The Mortgage Guide for First-Time Buyers: The Next Chapter
In the last article, a few of the introductory parts of the mortgage process were discussed. You learned what a mortgage is (a home property loan), what you need for approval (credit score/history and debt-to-income ratio), and the type of interest rate options (fixed or adjustable).
In this next chapter, you'll learn some of the more involved parts of mortgage loans and what they require.
Repayment PeriodsA typical repayment period of a mortgage is either 30 years or 15 years. Generally, a 30-year repayment is the industry standard in the United States and has been for quite some time. Homeowners tend to lean towards 30 because their premiums are lower each month and it isn't as difficult to make payments. However, you end up paying a significant amount in interest since it's accrued annually on your total premium. Fifteen-year options can be great choices because they have lower mortgage rates and allow homeowners to pay off their loan pretty quickly. Although the premiums do tend to be higher compared to a 30-year. You should talk with your lender and see what repayment term options they have -- some might offer 10-year, 20-year, 25-year, or higher options.
Types of MortgagesThere are actually numerous different types of mortgages that you can apply for. While your bank or lending service can tell you more, here are a few types of mortgages:
- FHA Loan: FHA loans are mortgages that are backed by the federal government. This means that FHA loan rates might differ from other types of loans, but approval for this loan doesn't depend on your credit as much. If you wanted to get an FHA loan with a down payment of only 3.5%, then your credit score would only have to be 580 or higher. The FHA loan rates and credit standards make it a popular choice for first-time buyers.
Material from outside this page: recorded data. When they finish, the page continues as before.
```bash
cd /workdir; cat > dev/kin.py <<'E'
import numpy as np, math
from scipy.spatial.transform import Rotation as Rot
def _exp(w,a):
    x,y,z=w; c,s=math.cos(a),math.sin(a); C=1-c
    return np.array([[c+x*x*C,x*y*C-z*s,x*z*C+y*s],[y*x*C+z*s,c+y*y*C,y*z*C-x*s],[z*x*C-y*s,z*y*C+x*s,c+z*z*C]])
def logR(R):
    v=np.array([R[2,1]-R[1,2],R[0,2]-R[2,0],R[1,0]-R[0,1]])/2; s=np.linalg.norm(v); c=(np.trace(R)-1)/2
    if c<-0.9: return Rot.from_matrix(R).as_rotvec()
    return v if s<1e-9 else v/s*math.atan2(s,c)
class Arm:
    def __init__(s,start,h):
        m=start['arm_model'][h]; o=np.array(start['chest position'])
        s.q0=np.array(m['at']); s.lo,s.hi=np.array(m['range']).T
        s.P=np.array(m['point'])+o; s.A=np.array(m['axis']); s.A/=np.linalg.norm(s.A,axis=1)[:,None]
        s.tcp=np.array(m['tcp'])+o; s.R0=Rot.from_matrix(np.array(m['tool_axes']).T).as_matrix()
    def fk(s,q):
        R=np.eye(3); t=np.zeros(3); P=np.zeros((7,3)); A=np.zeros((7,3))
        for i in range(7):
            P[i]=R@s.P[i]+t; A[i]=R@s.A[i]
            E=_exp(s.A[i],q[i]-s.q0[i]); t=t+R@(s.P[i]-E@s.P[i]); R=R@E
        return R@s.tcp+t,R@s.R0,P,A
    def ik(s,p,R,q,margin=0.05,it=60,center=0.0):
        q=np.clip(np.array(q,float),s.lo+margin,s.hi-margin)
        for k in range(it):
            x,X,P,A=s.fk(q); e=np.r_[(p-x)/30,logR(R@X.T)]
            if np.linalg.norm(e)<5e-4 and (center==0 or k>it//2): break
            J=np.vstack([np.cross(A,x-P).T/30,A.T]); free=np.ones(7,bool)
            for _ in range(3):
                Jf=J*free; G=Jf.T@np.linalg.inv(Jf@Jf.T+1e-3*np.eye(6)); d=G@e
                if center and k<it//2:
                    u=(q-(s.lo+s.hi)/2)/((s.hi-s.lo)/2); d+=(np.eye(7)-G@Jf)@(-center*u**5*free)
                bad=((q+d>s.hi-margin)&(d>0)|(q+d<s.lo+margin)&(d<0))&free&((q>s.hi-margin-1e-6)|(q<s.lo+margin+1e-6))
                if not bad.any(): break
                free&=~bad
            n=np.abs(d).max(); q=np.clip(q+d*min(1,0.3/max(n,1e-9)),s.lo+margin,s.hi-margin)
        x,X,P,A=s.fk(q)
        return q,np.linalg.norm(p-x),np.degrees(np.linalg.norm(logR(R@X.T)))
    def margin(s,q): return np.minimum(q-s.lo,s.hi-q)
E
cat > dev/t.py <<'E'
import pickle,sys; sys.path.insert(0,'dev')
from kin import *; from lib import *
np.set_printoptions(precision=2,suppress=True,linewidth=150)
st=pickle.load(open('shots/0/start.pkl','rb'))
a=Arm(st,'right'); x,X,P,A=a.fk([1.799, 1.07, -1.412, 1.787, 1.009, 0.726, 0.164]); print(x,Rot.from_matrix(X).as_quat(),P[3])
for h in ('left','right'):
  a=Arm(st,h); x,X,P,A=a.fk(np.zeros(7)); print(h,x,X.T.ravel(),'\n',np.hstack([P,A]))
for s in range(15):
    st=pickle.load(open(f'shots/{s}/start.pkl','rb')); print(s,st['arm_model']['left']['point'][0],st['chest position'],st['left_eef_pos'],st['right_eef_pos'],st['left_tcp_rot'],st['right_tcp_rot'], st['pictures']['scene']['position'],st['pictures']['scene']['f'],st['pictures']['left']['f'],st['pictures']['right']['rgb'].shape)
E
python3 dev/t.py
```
- Conventional Loan: This type of loan, also commonly referred to as a conforming loan, is the traditional mortgage loan type. The loan doesn't exceed the Freddie Mac and Fannie Mae lending limits and conforms to their lending standards. These loans aren't insured, nor guaranteed by the government.
- VA Loan: A VA loan is a great option for veterans and qualification is determined by the U.S. Department of Veterans Affairs. Since it is backed by Veteran Affairs, this loan doesn't require a down payment and applicants will see many other benefits.
When you talk with your lender about your mortgage options, be sure to ask about the different types of repayment options and loans available to you. Consider FHA loan rates versus conventional rates, as well as credit score requirements and down payments.